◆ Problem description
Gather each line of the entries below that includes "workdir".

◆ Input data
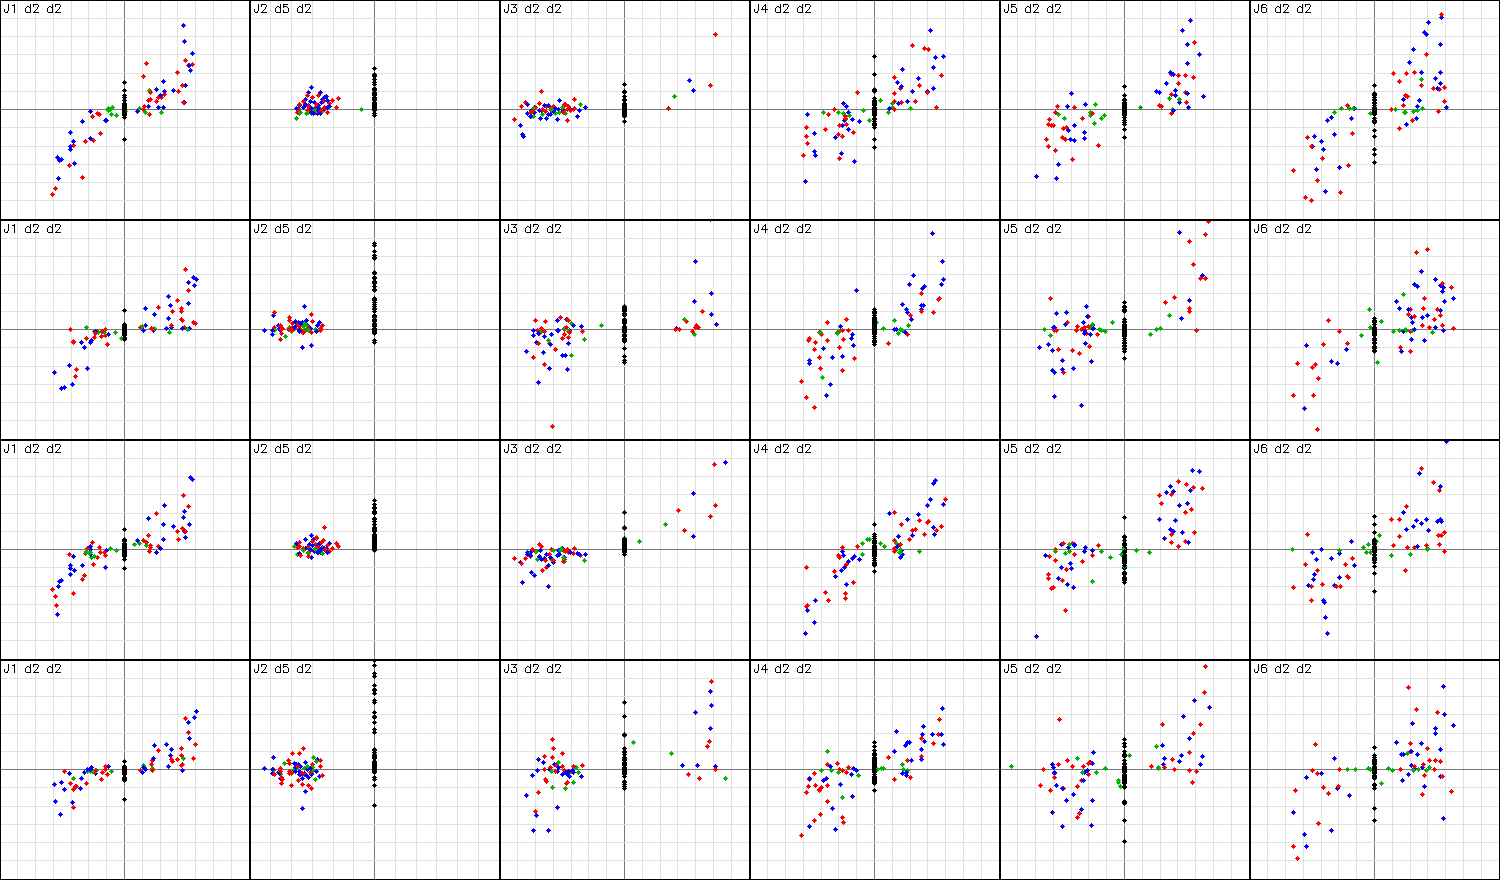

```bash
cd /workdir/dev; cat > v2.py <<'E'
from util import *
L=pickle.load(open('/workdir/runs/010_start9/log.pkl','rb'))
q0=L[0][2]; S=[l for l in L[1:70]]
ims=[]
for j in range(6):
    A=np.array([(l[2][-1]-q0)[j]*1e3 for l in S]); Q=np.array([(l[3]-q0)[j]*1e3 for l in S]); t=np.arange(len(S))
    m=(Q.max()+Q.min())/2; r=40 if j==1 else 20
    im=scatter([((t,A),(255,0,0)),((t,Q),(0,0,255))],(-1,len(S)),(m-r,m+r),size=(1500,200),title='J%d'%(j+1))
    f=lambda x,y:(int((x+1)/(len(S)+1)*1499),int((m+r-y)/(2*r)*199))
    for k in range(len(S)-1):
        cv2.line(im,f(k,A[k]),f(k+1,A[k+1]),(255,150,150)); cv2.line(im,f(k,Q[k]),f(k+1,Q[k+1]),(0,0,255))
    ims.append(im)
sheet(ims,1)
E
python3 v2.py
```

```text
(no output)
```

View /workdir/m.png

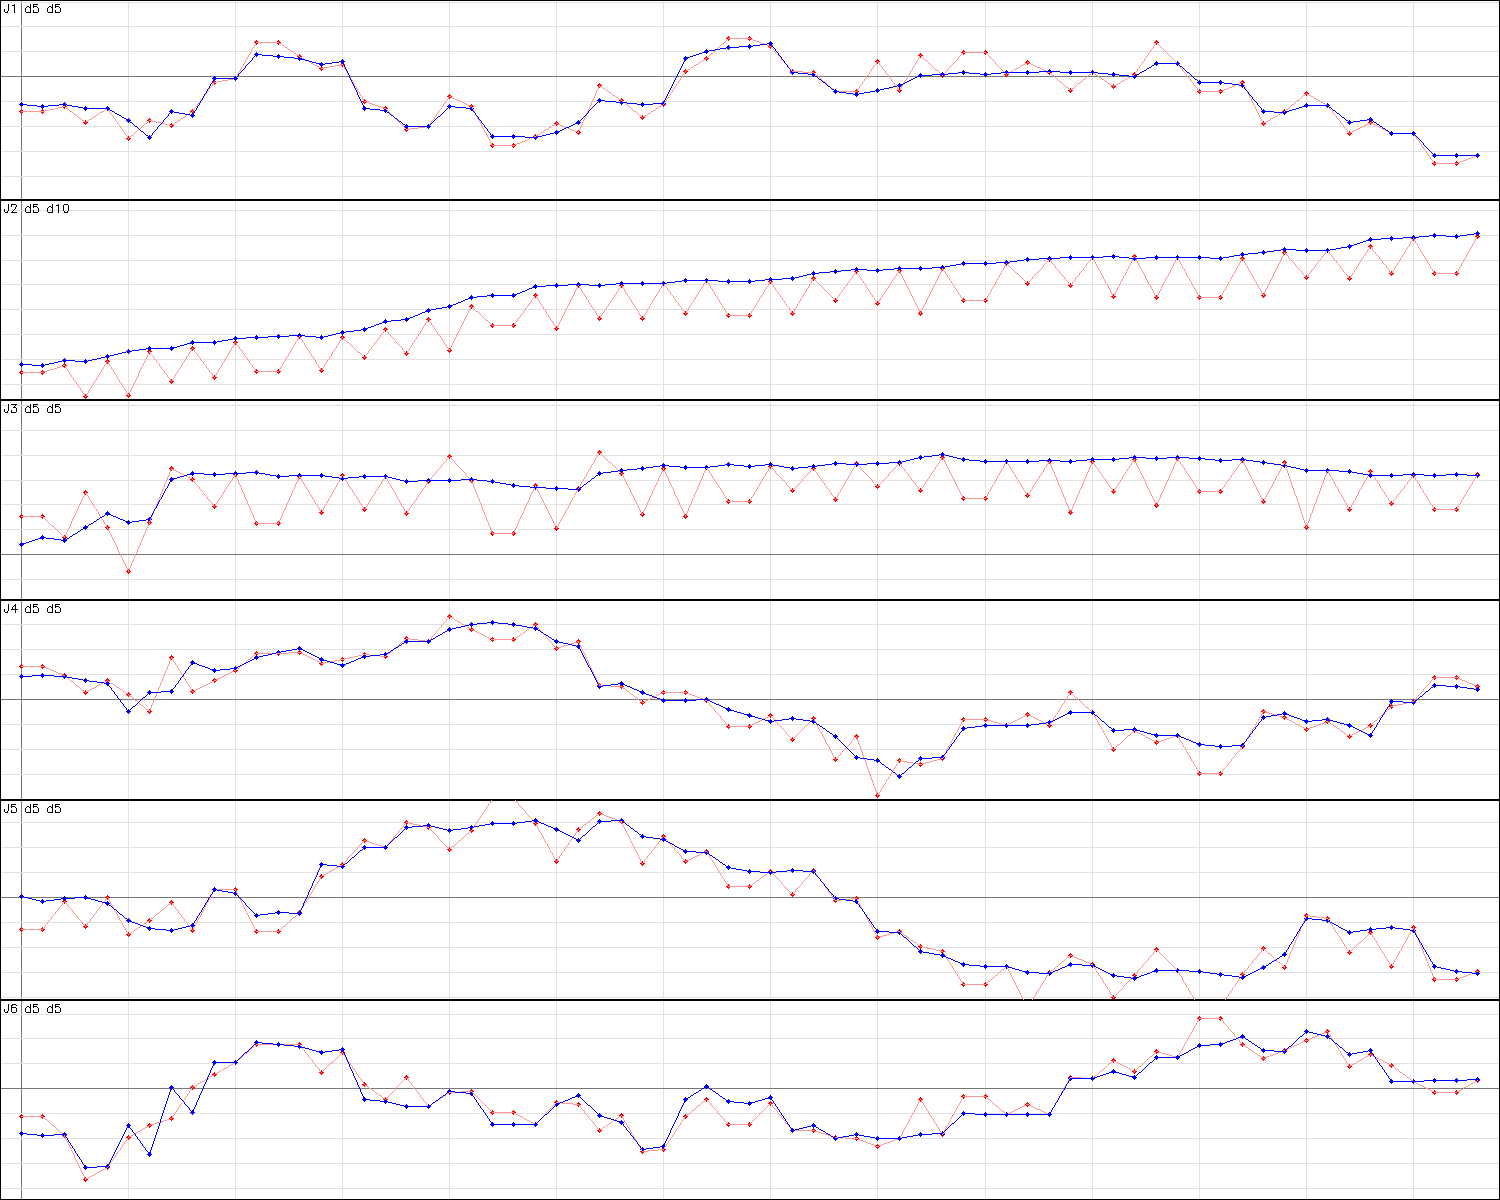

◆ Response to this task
cd /workdir/dev; cat > v2.py <<'E'
L=pickle.load(open('/workdir/runs/010_start9/log.pkl','rb'))
View /workdir/m.png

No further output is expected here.